Giving teachers a voice: Interview with the ETF's Julian Stanley


Julian Stanley has been coordinating the ETF’s thinking on vocational education and training (VET) teachers and trainers since 2014, with a special focus on their professional development. His own professional experience makes him well suited for the role. After working as a vocational education teacher and manager himself, he joined the University of Warwick in the United Kingdom. There, he concentrated on the relationship between education and industry, conducting research into the development of curricula, qualifications and pedagogies. But it is perhaps Julian’s previous role as a VET trainer that really marks him out. Giving teachers a voice in educational policy and reform has been a constant theme of his work ever since. 

“People are starting to wake up to how teachers feel,” he says. “They’re real people, just like you and me.
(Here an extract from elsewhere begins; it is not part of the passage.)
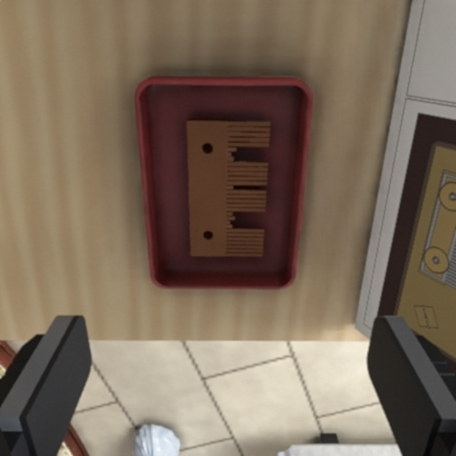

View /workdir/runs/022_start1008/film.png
They’re not just tools to do the will of policy-makers.” 

Listening to teachers 

That insight was the driving force behind the recent large-scale survey that Julian developed and ran for the ETF, entitled Listening to Vocational Teachers and Principals. The results of its second cycle – conducted in Albania, Algeria, Belarus, Kosovo, Moldova, Montenegro, Serbia, Tunisia and Turkey between 2018 and 2019 – were published in 2021. “The idea was listening to how VET teachers and principals perceived their experiences and needs, and discovering how reforms were impacting them,” says Julian.  

Essential resource 

If that approach appears to turn the classic top-down approach to policy-making on its head, it is entirely intentional. “Teachers and trainers are the critical resource for successful education and training,” Julian explains. “If you want to make changes, you need to have them on board.”  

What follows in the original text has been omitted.